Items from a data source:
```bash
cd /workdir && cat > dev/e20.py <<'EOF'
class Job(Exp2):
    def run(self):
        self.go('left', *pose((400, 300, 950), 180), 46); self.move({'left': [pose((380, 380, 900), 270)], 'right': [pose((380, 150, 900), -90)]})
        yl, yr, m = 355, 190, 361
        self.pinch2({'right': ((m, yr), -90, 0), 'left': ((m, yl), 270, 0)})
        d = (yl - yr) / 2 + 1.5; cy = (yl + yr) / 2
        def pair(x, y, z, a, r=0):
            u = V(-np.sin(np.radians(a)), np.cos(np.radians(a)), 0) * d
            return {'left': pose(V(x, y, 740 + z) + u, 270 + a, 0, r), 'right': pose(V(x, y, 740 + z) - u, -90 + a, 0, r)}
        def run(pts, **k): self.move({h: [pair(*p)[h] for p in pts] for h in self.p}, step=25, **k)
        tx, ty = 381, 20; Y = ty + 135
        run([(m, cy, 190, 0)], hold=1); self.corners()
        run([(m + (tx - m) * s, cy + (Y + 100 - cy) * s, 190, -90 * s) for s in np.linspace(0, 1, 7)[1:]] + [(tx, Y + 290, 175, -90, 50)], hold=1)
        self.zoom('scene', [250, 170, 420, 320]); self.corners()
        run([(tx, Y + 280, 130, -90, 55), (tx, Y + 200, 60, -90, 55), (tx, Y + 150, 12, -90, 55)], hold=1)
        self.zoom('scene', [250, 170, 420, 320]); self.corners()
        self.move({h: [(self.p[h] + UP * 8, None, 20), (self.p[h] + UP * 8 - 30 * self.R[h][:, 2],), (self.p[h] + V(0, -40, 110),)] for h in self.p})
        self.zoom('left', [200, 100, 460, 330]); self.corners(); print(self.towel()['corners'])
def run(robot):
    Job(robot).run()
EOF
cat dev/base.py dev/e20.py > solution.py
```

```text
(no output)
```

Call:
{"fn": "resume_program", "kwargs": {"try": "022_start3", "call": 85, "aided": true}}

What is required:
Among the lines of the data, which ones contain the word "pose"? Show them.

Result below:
        self.go('left', *pose((400, 300, 950), 180), 46); self.move({'left': [pose((380, 380, 900), 270)], 'right': [pose((380, 150, 900), -90)]})
            return {'left': pose(V(x, y, 740 + z) + u, 270 + a, 0, r), 'right': pose(V(x, y, 740 + z) - u, -90 + a, 0, r)}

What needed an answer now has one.